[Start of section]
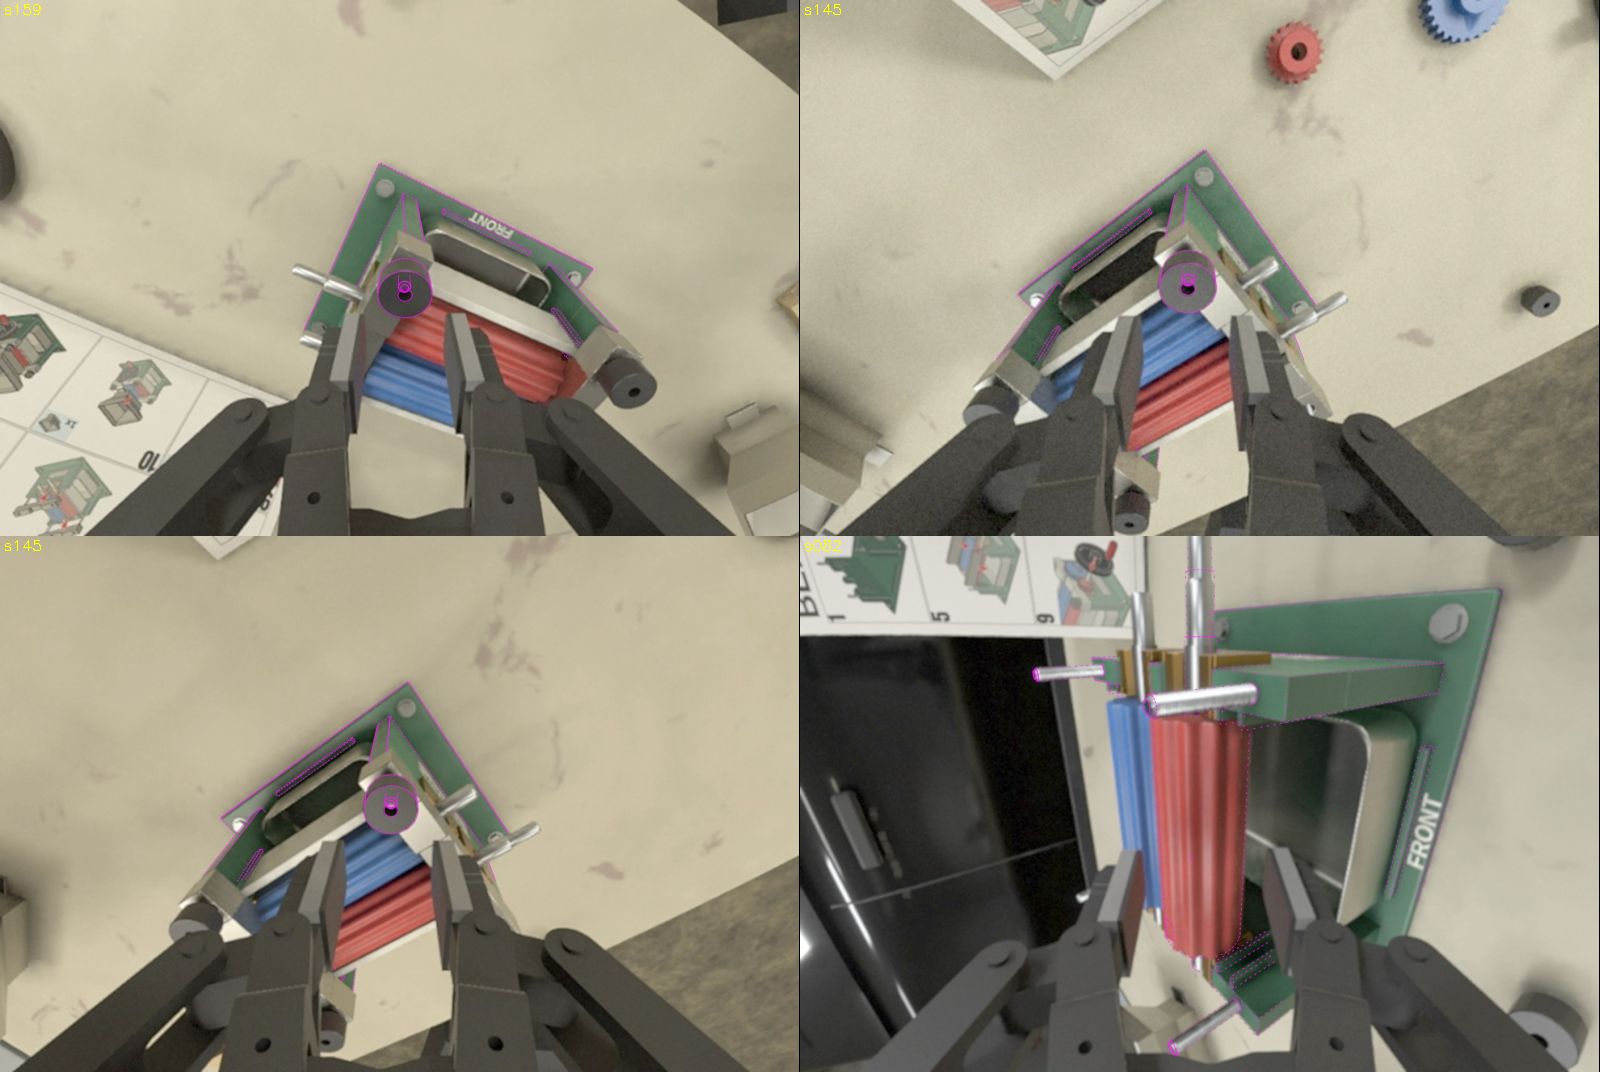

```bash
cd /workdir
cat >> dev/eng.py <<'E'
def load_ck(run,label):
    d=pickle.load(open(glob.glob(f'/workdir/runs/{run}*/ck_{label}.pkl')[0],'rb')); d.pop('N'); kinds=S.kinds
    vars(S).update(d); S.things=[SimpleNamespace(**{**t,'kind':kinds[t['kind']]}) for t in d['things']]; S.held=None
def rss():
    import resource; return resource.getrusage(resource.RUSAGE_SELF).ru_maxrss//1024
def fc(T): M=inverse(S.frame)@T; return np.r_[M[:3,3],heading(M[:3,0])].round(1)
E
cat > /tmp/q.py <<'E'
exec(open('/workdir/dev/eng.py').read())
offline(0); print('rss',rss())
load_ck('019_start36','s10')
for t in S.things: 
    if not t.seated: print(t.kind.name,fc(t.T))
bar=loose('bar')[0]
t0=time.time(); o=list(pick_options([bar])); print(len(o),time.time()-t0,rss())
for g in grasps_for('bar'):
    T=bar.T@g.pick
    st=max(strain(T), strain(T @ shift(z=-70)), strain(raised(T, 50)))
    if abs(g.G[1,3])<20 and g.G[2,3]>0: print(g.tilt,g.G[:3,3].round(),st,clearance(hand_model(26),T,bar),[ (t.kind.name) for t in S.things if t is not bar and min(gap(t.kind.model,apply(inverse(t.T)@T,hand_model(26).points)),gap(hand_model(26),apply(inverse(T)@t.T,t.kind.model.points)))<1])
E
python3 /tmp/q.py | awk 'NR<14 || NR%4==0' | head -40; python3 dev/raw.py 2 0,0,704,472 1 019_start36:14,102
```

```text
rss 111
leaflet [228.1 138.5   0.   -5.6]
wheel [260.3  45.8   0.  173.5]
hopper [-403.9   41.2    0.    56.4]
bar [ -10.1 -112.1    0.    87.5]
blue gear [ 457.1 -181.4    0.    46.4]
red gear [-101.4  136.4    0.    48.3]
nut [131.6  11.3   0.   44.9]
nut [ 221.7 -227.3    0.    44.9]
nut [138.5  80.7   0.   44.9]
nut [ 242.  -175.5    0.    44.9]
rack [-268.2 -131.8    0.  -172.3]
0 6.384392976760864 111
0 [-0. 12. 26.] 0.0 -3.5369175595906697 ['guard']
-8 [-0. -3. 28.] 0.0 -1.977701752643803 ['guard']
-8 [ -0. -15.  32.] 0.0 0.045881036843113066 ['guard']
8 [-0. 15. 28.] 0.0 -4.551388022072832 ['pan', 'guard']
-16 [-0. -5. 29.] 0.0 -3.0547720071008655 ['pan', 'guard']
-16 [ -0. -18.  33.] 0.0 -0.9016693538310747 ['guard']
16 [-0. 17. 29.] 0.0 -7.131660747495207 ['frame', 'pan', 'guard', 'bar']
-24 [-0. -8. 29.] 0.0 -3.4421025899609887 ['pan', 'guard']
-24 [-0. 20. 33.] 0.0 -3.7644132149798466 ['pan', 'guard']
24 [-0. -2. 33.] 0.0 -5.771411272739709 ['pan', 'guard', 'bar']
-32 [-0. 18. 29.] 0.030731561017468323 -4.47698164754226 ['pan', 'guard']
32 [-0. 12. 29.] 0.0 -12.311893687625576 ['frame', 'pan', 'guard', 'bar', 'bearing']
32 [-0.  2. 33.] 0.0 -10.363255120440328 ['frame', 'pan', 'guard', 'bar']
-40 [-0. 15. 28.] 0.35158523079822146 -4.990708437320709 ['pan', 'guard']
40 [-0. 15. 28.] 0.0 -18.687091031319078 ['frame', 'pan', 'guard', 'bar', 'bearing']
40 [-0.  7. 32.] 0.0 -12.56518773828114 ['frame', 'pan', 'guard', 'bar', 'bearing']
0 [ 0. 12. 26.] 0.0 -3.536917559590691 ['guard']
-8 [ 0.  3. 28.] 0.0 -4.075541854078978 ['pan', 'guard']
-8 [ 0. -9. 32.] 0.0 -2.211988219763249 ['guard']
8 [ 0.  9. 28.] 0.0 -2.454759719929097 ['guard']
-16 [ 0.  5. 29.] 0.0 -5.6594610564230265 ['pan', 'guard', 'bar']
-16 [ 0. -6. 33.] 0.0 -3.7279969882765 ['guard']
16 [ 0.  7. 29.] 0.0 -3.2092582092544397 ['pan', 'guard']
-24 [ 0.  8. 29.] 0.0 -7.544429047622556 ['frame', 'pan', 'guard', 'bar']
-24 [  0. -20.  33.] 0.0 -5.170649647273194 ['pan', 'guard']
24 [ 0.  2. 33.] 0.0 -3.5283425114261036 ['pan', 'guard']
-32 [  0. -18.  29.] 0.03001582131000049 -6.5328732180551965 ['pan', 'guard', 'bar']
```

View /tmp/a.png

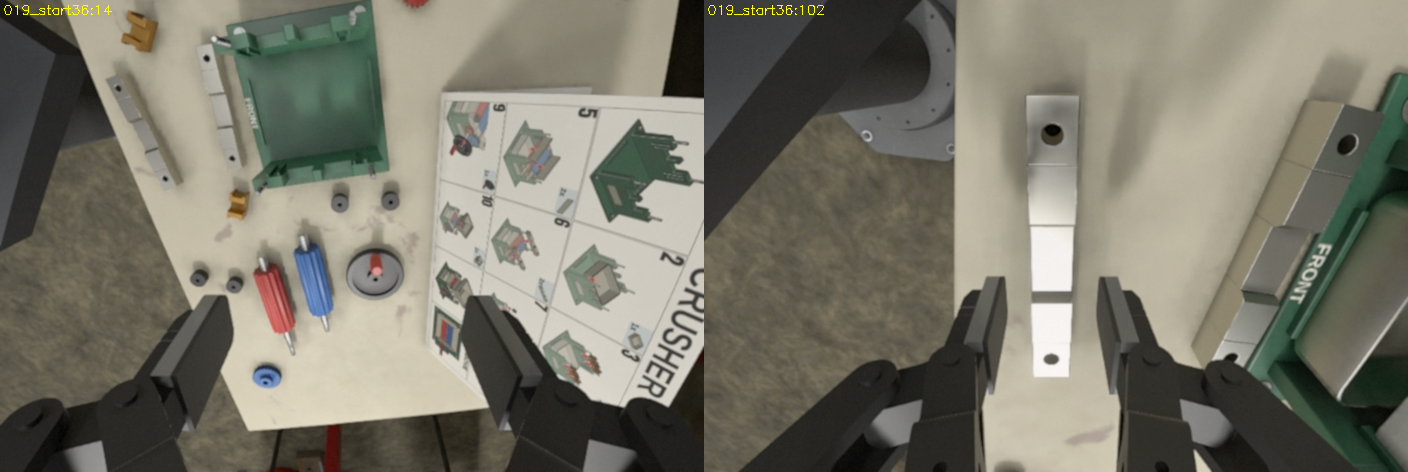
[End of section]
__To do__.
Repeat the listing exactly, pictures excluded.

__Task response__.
```bash
cd /workdir
cat >> dev/eng.py <<'E'
def load_ck(run,label):
    d=pickle.load(open(glob.glob(f'/workdir/runs/{run}*/ck_{label}.pkl')[0],'rb')); d.pop('N'); kinds=S.kinds
    vars(S).update(d); S.things=[SimpleNamespace(**{**t,'kind':kinds[t['kind']]}) for t in d['things']]; S.held=None
def rss():
    import resource; return resource.getrusage(resource.RUSAGE_SELF).ru_maxrss//1024
def fc(T): M=inverse(S.frame)@T; return np.r_[M[:3,3],heading(M[:3,0])].round(1)
E
cat > /tmp/q.py <<'E'
exec(open('/workdir/dev/eng.py').read())
offline(0); print('rss',rss())
load_ck('019_start36','s10')
for t in S.things: 
    if not t.seated: print(t.kind.name,fc(t.T))
bar=loose('bar')[0]
t0=time.time(); o=list(pick_options([bar])); print(len(o),time.time()-t0,rss())
for g in grasps_for('bar'):
    T=bar.T@g.pick
    st=max(strain(T), strain(T @ shift(z=-70)), strain(raised(T, 50)))
    if abs(g.G[1,3])<20 and g.G[2,3]>0: print(g.tilt,g.G[:3,3].round(),st,clearance(hand_model(26),T,bar),[ (t.kind.name) for t in S.things if t is not bar and min(gap(t.kind.model,apply(inverse(t.T)@T,hand_model(26).points)),gap(hand_model(26),apply(inverse(T)@t.T,t.kind.model.points)))<1])
E
python3 /tmp/q.py | awk 'NR<14 || NR%4==0' | head -40; python3 dev/raw.py 2 0,0,704,472 1 019_start36:14,102
```

```text
rss 111
leaflet [228.1 138.5   0.   -5.6]
wheel [260.3  45.8   0.  173.5]
hopper [-403.9   41.2    0.    56.4]
bar [ -10.1 -112.1    0.    87.5]
blue gear [ 457.1 -181.4    0.    46.4]
red gear [-101.4  136.4    0.    48.3]
nut [131.6  11.3   0.   44.9]
nut [ 221.7 -227.3    0.    44.9]
nut [138.5  80.7   0.   44.9]
nut [ 242.  -175.5    0.    44.9]
rack [-268.2 -131.8    0.  -172.3]
0 6.384392976760864 111
0 [-0. 12. 26.] 0.0 -3.5369175595906697 ['guard']
-8 [-0. -3. 28.] 0.0 -1.977701752643803 ['guard']
-8 [ -0. -15.  32.] 0.0 0.045881036843113066 ['guard']
8 [-0. 15. 28.] 0.0 -4.551388022072832 ['pan', 'guard']
-16 [-0. -5. 29.] 0.0 -3.0547720071008655 ['pan', 'guard']
-16 [ -0. -18.  33.] 0.0 -0.9016693538310747 ['guard']
16 [-0. 17. 29.] 0.0 -7.131660747495207 ['frame', 'pan', 'guard', 'bar']
-24 [-0. -8. 29.] 0.0 -3.4421025899609887 ['pan', 'guard']
-24 [-0. 20. 33.] 0.0 -3.7644132149798466 ['pan', 'guard']
24 [-0. -2. 33.] 0.0 -5.771411272739709 ['pan', 'guard', 'bar']
-32 [-0. 18. 29.] 0.030731561017468323 -4.47698164754226 ['pan', 'guard']
32 [-0. 12. 29.] 0.0 -12.311893687625576 ['frame', 'pan', 'guard', 'bar', 'bearing']
32 [-0.  2. 33.] 0.0 -10.363255120440328 ['frame', 'pan', 'guard', 'bar']
-40 [-0. 15. 28.] 0.35158523079822146 -4.990708437320709 ['pan', 'guard']
40 [-0. 15. 28.] 0.0 -18.687091031319078 ['frame', 'pan', 'guard', 'bar', 'bearing']
40 [-0.  7. 32.] 0.0 -12.56518773828114 ['frame', 'pan', 'guard', 'bar', 'bearing']
0 [ 0. 12. 26.] 0.0 -3.536917559590691 ['guard']
-8 [ 0.  3. 28.] 0.0 -4.075541854078978 ['pan', 'guard']
-8 [ 0. -9. 32.] 0.0 -2.211988219763249 ['guard']
8 [ 0.  9. 28.] 0.0 -2.454759719929097 ['guard']
-16 [ 0.  5. 29.] 0.0 -5.6594610564230265 ['pan', 'guard', 'bar']
-16 [ 0. -6. 33.] 0.0 -3.7279969882765 ['guard']
16 [ 0.  7. 29.] 0.0 -3.2092582092544397 ['pan', 'guard']
-24 [ 0.  8. 29.] 0.0 -7.544429047622556 ['frame', 'pan', 'guard', 'bar']
-24 [  0. -20.  33.] 0.0 -5.170649647273194 ['pan', 'guard']
24 [ 0.  2. 33.] 0.0 -3.5283425114261036 ['pan', 'guard']
-32 [  0. -18.  29.] 0.03001582131000049 -6.5328732180551965 ['pan', 'guard', 'bar']
```

View /tmp/a.png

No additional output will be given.